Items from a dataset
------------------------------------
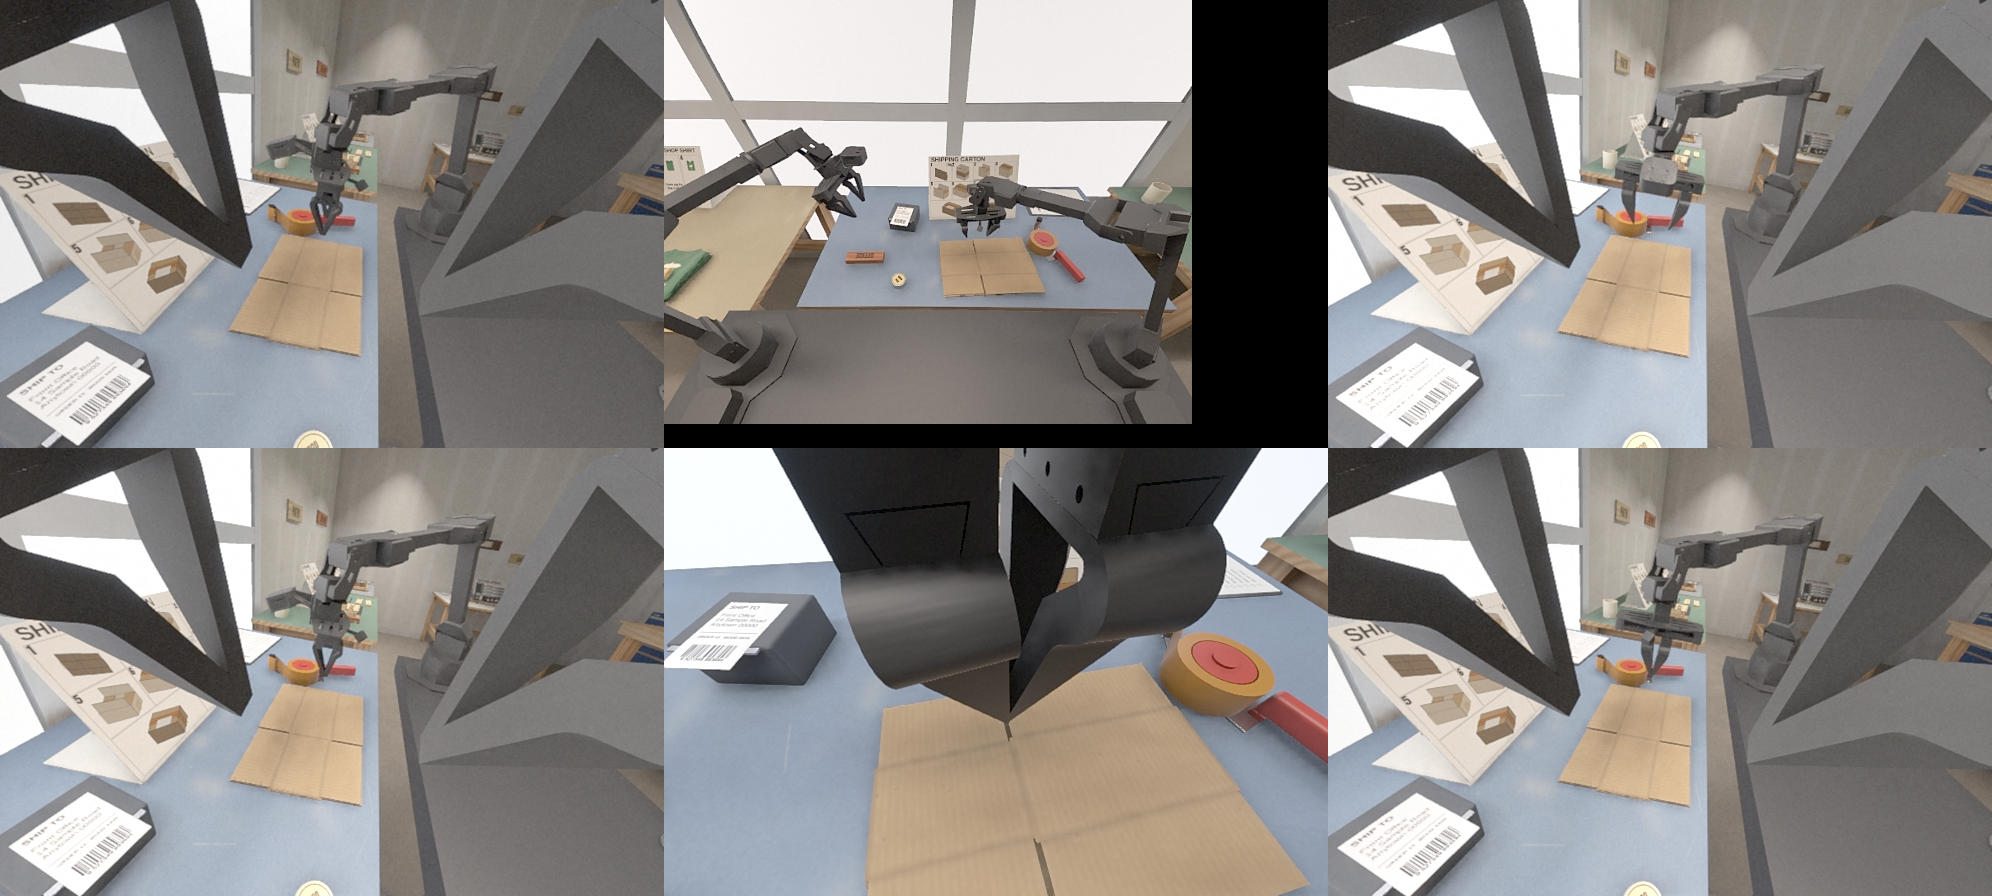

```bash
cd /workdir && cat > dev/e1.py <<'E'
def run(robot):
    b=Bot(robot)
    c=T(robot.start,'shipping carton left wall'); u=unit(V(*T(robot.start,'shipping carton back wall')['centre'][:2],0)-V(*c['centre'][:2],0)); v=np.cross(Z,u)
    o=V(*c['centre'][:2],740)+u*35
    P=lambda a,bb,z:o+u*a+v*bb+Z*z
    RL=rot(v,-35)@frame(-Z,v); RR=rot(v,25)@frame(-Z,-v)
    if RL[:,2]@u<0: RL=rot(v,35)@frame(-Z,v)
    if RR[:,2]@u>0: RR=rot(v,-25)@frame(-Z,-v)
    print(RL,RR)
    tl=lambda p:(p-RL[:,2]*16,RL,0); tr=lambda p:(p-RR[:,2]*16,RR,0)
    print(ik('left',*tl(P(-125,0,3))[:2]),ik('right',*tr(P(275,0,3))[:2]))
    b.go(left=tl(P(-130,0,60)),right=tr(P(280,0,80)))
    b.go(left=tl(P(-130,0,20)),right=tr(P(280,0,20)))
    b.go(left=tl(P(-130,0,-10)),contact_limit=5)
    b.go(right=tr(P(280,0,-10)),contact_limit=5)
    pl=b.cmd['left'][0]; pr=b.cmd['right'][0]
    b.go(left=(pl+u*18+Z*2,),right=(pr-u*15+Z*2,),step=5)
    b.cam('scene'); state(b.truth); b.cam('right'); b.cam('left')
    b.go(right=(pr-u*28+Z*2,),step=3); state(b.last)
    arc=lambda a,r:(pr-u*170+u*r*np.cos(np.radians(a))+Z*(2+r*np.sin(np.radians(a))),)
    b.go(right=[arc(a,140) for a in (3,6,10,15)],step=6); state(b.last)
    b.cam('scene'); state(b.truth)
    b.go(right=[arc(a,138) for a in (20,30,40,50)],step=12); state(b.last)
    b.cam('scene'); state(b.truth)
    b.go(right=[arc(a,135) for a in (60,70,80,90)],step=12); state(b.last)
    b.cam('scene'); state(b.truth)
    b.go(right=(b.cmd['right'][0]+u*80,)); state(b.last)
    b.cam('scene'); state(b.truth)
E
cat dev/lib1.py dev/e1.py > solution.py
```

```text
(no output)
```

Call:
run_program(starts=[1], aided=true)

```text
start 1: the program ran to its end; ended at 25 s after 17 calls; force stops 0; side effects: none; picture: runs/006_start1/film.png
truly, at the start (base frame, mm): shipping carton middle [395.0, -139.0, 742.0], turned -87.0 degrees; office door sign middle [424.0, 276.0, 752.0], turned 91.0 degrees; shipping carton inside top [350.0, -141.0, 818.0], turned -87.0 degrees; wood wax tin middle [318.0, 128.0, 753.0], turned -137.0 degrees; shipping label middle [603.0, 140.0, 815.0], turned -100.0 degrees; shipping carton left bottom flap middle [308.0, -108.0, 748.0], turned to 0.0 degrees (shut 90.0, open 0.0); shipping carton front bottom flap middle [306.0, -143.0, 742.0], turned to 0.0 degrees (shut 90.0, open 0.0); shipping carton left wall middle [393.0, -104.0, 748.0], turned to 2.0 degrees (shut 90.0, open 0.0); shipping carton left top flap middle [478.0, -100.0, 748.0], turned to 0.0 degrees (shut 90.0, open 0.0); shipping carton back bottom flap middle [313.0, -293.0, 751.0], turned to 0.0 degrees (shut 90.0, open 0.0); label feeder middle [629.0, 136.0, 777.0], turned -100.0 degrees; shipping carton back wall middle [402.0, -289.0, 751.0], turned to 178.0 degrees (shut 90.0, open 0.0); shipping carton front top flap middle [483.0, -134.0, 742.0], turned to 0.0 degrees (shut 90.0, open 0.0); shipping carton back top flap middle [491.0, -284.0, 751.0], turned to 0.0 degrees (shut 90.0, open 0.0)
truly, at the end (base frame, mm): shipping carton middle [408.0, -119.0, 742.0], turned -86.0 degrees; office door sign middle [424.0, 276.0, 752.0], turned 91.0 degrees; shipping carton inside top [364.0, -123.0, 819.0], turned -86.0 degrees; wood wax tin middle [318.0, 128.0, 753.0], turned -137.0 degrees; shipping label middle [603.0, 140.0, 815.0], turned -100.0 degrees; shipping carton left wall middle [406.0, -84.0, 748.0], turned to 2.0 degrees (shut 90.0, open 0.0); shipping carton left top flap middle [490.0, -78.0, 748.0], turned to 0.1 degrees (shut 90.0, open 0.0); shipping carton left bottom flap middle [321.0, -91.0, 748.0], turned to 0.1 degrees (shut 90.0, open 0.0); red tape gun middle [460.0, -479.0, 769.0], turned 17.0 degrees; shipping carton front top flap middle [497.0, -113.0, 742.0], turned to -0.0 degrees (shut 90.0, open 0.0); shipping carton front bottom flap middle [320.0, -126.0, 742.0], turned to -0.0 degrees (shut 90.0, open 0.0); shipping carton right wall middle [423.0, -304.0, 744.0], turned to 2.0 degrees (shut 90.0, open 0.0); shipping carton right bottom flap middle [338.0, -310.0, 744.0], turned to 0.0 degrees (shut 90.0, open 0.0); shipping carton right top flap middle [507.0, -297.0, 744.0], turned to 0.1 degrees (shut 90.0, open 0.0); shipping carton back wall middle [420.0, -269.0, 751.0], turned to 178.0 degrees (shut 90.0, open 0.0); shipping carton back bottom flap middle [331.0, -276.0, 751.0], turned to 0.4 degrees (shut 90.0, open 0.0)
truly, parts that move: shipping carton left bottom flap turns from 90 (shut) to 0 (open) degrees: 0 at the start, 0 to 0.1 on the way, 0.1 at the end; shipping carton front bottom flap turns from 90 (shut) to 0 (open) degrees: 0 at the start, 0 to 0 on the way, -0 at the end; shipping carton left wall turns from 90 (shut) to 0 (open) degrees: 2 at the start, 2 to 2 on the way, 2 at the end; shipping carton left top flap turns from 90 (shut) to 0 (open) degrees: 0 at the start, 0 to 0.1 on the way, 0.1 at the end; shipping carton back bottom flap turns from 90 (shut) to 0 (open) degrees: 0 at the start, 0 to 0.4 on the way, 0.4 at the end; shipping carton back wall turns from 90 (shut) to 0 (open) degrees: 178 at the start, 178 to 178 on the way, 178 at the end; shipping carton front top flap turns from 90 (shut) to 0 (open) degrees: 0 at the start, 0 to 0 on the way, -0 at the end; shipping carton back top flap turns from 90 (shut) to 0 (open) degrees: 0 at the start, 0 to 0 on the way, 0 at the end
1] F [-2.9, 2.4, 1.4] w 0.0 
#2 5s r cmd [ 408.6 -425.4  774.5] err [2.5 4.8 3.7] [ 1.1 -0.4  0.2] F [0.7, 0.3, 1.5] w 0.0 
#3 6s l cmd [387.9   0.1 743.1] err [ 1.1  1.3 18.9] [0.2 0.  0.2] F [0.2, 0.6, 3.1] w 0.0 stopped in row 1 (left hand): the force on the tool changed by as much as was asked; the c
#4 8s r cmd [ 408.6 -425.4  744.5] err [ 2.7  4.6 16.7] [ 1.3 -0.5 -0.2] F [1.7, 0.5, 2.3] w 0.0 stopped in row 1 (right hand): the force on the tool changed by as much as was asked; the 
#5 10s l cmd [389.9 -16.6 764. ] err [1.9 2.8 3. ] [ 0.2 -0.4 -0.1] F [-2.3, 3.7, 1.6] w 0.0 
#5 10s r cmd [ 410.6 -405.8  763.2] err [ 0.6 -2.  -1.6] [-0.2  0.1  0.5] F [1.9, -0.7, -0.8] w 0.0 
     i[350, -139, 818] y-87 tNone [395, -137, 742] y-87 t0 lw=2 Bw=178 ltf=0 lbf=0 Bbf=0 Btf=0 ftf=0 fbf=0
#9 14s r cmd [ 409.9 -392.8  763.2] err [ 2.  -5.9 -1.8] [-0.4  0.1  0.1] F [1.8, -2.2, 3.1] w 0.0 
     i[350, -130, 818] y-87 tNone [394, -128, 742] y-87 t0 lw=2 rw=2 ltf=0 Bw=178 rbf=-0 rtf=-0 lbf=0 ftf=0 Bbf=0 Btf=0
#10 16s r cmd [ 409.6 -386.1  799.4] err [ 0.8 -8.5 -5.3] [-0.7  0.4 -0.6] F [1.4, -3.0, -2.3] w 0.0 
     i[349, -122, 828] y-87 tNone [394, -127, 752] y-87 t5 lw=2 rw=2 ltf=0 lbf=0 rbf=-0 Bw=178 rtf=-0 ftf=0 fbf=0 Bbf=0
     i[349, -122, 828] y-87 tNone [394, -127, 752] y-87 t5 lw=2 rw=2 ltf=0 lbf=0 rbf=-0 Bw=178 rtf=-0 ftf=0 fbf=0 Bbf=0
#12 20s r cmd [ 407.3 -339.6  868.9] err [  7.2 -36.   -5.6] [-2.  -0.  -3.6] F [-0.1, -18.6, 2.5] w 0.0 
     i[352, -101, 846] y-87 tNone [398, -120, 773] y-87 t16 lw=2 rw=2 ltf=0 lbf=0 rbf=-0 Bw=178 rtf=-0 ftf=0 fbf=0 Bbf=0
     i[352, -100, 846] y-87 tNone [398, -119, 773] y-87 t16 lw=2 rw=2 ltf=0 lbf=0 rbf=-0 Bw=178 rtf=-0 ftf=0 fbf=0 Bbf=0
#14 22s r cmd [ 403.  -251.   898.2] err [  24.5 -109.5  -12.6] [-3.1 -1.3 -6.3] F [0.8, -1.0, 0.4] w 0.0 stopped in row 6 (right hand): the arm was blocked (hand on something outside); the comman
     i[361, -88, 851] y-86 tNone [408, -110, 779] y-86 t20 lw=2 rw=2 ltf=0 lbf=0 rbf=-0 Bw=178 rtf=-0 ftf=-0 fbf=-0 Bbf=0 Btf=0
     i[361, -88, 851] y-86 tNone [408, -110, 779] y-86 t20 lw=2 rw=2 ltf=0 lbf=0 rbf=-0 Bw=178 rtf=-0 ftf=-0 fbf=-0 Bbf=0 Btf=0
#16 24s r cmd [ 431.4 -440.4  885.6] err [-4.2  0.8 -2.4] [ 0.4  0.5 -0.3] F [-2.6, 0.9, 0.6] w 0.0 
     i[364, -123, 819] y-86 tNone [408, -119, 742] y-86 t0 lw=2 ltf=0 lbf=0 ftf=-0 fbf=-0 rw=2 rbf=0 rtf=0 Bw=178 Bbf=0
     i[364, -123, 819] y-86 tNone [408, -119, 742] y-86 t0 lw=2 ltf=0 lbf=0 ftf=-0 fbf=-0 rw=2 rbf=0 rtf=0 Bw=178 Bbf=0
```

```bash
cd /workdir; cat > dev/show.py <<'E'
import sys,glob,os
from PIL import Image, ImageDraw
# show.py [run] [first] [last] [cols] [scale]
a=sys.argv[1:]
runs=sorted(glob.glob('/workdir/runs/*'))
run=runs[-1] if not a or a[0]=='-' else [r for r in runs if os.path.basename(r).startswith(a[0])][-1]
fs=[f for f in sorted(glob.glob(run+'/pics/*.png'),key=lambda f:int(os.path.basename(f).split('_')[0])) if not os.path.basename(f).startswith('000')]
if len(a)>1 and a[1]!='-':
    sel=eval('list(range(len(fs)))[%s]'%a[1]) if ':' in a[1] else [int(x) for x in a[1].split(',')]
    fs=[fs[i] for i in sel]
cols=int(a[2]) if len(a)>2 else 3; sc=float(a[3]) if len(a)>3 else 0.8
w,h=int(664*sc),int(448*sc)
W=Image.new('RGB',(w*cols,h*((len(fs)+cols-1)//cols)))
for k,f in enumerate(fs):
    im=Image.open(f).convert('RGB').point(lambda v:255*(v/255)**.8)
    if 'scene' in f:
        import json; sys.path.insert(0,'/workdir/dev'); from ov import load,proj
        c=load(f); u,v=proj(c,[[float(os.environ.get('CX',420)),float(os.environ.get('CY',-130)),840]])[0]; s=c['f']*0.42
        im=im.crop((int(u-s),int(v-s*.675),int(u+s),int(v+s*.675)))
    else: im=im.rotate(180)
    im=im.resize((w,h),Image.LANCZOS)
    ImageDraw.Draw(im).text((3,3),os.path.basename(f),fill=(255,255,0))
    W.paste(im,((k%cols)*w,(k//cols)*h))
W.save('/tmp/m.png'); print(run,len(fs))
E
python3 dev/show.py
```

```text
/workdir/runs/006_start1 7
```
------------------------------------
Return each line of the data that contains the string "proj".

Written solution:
        import json; sys.path.insert(0,'/workdir/dev'); from ov import load,proj
        c=load(f); u,v=proj(c,[[float(os.environ.get('CX',420)),float(os.environ.get('CY',-130)),840]])[0]; s=c['f']*0.42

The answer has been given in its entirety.